FAQ on Cloetta

  1. Why don’t you sell product X or Y anymore, and do you have any plans to launch product Z?
  2. How will you meet your margin target?
  3. When will you meet your 14 per cent margin target for adjusted operating profit?
  4. What is your pricing strategy?
  5. Do you plan to make additional acquisitions, and if so, in which countries?
  6. Will you use the strong cash flow for acquisitions, to reduce debt or to pay dividends to the shareholders?
  7. How is Cloetta affected by the ongoing debates about sugar, health and childhood obesity?
  8. How big is the risk that various sugar taxes will be introduced, and how will that affect you?
  9. Why do you use palm oil in your products?

 

1. Why don’t you sell product X or Y anymore, and do you have any plans to launch product Z?

If we no longer sell a product, this is unfortunately often due to insufficient demand for the product in question. In certain cases, it could also be because the product’s profitability has been too low or even negative. The launch of new product types can sometimes be difficult if we lack a brand that can carry them, at the same time that the necessary marketing investments would be so high that they wouldn’t be profitable.

2. How will you meet your margin target?

Profitable growth will contribute to higher earnings. Our aim is to grow in line with the market while at the same time focusing on growth in pick & mix, where we see good potential. We can also consider additional acquisitions. We are currently implementing the Lean 2020 programme in the supply chain that will help to boost profitability. Furthermore, we are committed to driving profitability in our past acquisitions. Lastly, we have deployed a joint ERP system throughout the Group that will create better conditions for strengthening profitability.

3. When will you meet your 14 per cent margin target for adjusted operating profit?

In recent years we have successively strengthened our margin and in 2016 achieved a level of 13.0, which is an improvement compared to earlier years. However, we have not set a specific timeline for reaching the target.

4. What is your pricing strategy?

We adjust our prices based mainly on fluctuations in raw material costs and exchange rates. This means that over time, Cloetta will hopefully avoid the impact of cost trends for raw materials. Sometimes we also adjust prices in connection with initiatives such as new product launches or changes in packages.

5. Do you plan to make additional acquisitions, and if so, in which countries?

We aim to pursue acquisitions that are consistent with our Munchy Moments strategy. This means that we acquire companies with impulse-driven brands that are well suited to our distribution chain.

6. Will you use the strong cash flow for acquisitions, to reduce debt or to pay dividends to the shareholders?

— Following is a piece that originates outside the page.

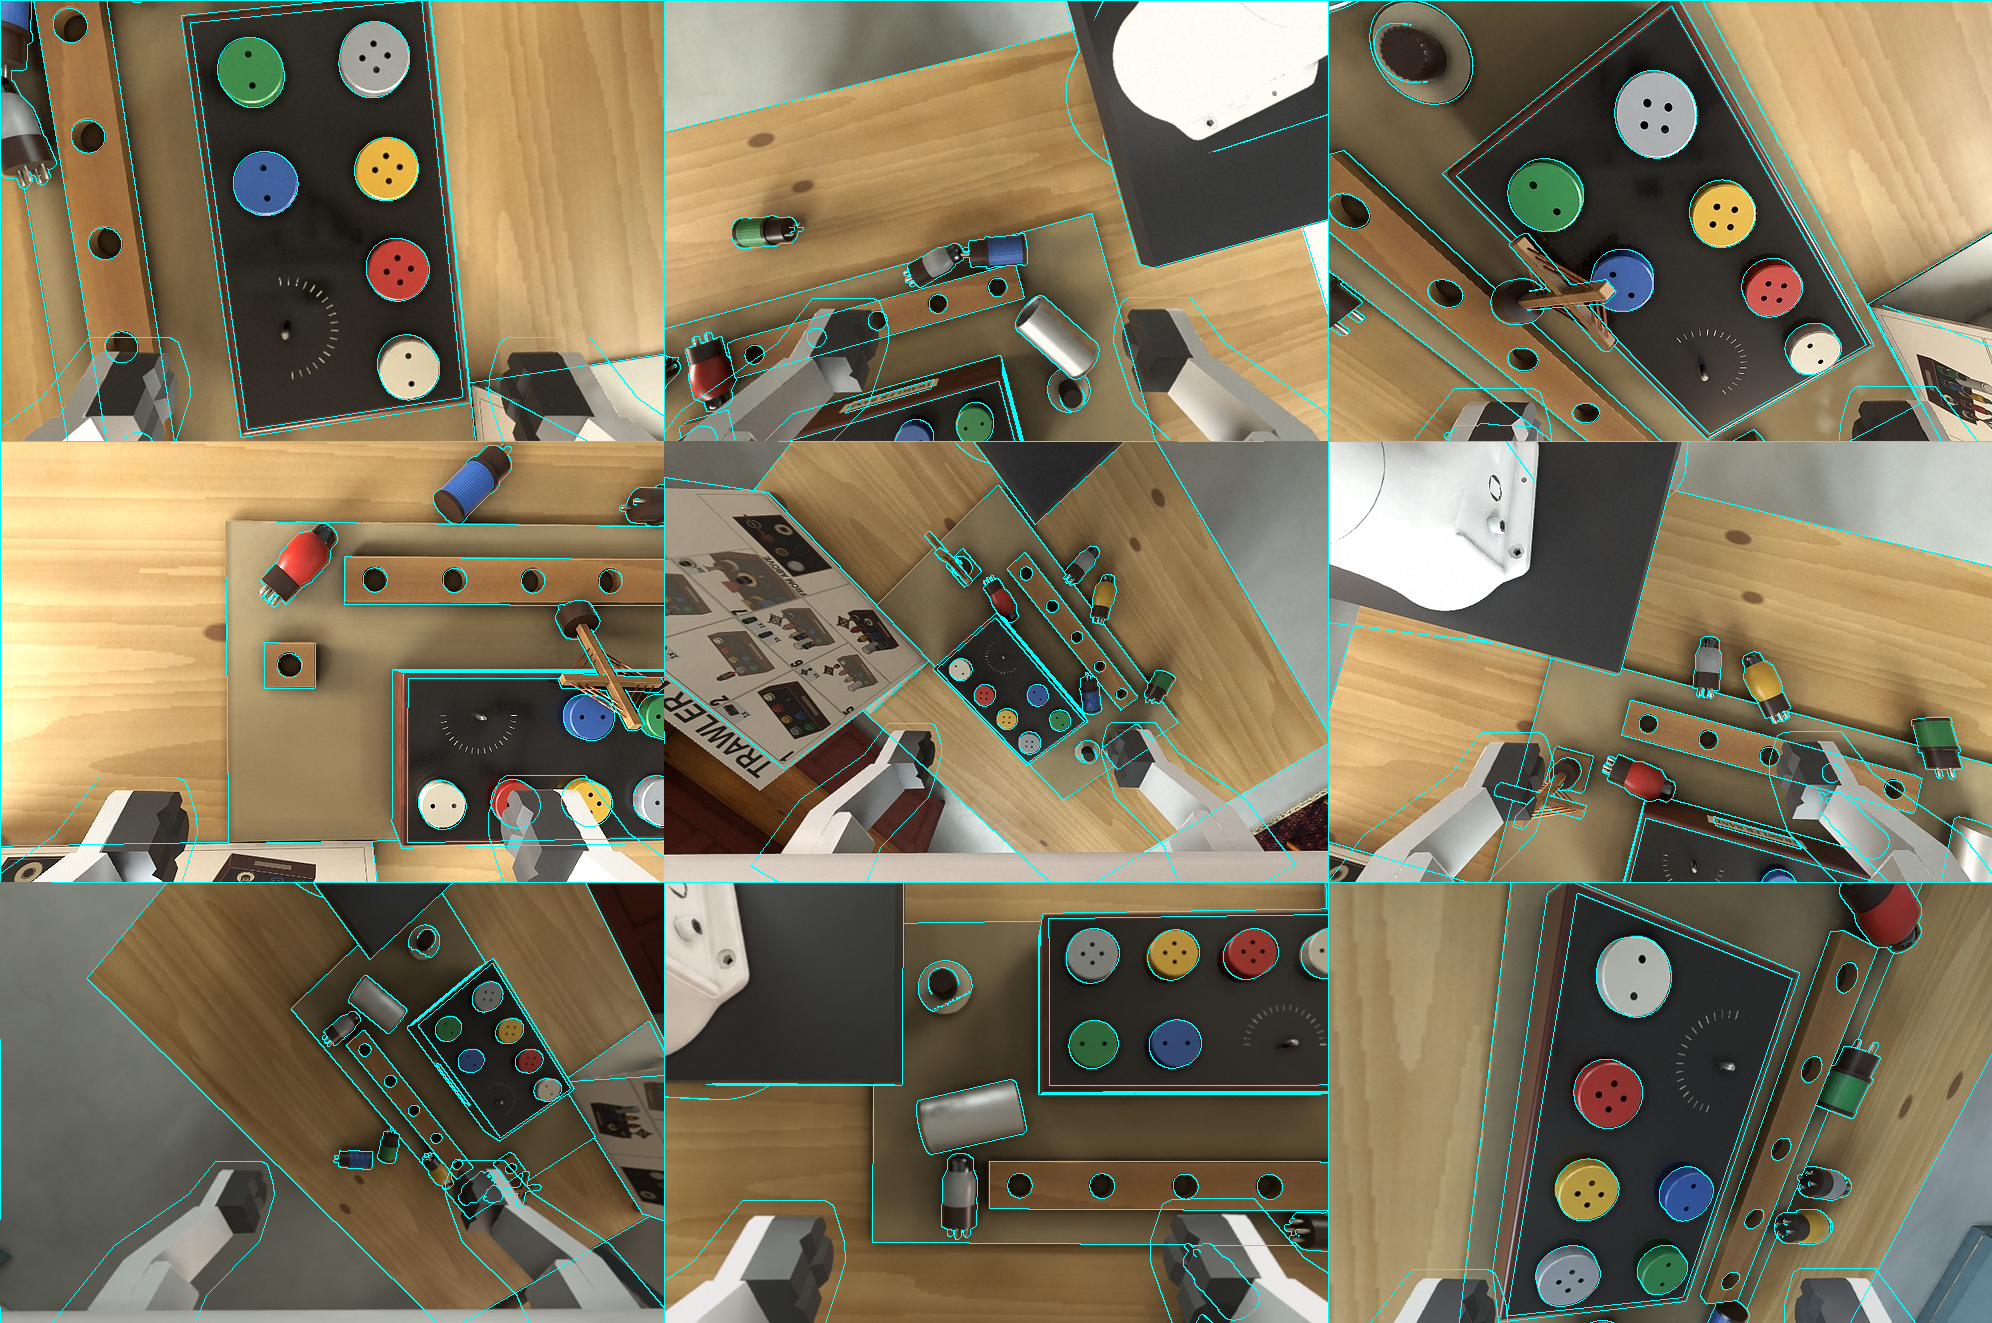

In 2016 we met our targeted net debt/EBITDA ratio of 2.5x and now feel that we have the capacity for both acquisitions and share dividends. The dividend payout ratio should be 40 – 60 per cent of net profit. However, we see no reason to reduce the net debt/EBITDA ratio to a level much lower than 2.5x.

7. How is Cloetta affected by the ongoing debates about sugar, health and childhood obesity?

The major challenge in this context is hidden sugar, i.e. the sugar hidden in everyday food products like breakfast cereal, yoghurt, bread, etc., and to a certain extent also carbonated beverages. The discussion should focus on consumption of these “sugar traps”. Cloetta’s products are among the most honest, since all consumers are aware that they contain sugar. Furthermore, 30 per cent of Cloetta’s products are sugar-free. So for those seeking an alternative to products with sugar, Cloetta offers options such as nuts, chewing gum with xylitol, pastilles and sugar-free candy.

8. How big is the risk that various sugar taxes will be introduced, and how will that affect you?

In general, we have to reckon with the possibility that different countries will both introduce and abolish sugar and confectionery taxes from time to time. When different taxes are introduced it naturally affects our sales, but only to a fairly minor extent since our products are of a type that consumers want, and can afford, to treat themselves to despite price increases.

9. Why do you use palm oil in your products?

Our ambition is to eliminate palm oil fromall products with the exception of certain chocolate and fudge products during 2018 at the latest. In those products where there is no satisfactory alternative to palm oil, mainly chocolate confectionery, we use RSPOsegregated, GreenPalm-certified palm oil.